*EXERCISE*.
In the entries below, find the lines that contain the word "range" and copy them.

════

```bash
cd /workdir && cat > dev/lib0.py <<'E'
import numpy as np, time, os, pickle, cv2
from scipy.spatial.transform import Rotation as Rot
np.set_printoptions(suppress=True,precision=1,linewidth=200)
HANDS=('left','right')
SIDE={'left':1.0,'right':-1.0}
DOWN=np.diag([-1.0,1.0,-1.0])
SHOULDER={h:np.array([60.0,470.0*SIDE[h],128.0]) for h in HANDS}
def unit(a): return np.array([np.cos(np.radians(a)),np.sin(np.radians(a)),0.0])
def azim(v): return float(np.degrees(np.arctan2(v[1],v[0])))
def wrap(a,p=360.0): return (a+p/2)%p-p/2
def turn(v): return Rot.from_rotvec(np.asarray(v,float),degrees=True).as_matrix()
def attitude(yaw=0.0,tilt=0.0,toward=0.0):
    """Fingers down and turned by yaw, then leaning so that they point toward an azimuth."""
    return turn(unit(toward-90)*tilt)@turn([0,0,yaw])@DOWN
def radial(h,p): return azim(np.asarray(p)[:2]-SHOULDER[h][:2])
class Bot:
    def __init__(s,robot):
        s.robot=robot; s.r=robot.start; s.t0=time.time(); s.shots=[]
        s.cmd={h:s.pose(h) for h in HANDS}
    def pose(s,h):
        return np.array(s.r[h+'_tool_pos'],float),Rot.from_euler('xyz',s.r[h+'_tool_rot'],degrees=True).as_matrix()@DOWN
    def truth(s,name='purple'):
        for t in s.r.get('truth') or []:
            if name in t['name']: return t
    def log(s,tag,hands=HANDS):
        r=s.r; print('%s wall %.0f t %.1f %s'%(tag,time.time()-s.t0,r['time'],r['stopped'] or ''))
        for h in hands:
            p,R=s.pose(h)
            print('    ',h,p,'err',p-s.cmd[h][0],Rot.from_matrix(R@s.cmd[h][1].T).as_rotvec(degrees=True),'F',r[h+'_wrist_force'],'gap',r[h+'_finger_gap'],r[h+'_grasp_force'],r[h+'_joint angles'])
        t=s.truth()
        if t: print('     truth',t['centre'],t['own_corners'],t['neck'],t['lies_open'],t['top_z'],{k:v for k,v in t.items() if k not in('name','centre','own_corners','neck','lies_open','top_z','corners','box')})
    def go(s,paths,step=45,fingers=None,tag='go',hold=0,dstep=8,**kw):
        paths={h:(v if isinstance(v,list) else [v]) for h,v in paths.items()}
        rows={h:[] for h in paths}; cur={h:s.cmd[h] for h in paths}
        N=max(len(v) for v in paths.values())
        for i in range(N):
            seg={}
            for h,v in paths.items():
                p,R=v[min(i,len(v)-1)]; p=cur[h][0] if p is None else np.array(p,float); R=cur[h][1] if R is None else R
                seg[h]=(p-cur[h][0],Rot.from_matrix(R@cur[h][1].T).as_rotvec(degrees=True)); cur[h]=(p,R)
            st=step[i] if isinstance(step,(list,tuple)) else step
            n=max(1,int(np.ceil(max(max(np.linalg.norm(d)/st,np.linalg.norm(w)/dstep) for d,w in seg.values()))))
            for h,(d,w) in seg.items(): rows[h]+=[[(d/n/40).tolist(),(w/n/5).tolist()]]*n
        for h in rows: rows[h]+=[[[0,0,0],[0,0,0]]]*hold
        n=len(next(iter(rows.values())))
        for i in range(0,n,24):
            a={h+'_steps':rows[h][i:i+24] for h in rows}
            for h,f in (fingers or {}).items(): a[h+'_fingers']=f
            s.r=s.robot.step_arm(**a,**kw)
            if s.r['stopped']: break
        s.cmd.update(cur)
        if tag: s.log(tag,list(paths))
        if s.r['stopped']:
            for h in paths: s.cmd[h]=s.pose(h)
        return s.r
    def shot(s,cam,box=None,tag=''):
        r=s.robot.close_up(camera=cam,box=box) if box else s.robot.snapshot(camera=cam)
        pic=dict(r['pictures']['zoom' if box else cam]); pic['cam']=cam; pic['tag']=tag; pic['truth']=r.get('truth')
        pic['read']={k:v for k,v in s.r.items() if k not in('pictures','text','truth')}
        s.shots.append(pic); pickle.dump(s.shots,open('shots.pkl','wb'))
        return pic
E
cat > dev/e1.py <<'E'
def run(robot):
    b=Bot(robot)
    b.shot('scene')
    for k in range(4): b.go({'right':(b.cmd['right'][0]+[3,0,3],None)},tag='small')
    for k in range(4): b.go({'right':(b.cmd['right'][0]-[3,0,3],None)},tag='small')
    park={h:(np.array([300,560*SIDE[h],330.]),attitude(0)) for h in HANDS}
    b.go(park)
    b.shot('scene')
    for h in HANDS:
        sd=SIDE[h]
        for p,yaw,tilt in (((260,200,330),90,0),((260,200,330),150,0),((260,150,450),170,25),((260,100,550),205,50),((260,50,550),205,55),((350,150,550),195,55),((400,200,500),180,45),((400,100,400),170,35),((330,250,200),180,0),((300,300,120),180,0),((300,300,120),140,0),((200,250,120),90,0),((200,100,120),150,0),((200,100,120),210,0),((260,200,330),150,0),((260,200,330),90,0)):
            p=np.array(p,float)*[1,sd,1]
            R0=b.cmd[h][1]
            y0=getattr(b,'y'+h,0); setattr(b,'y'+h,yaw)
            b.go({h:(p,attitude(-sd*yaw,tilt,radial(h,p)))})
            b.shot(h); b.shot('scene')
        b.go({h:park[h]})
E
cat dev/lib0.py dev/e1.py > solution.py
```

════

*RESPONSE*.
        for i in range(N):
        for i in range(0,n,24):
    for k in range(4): b.go({'right':(b.cmd['right'][0]+[3,0,3],None)},tag='small')
    for k in range(4): b.go({'right':(b.cmd['right'][0]-[3,0,3],None)},tag='small')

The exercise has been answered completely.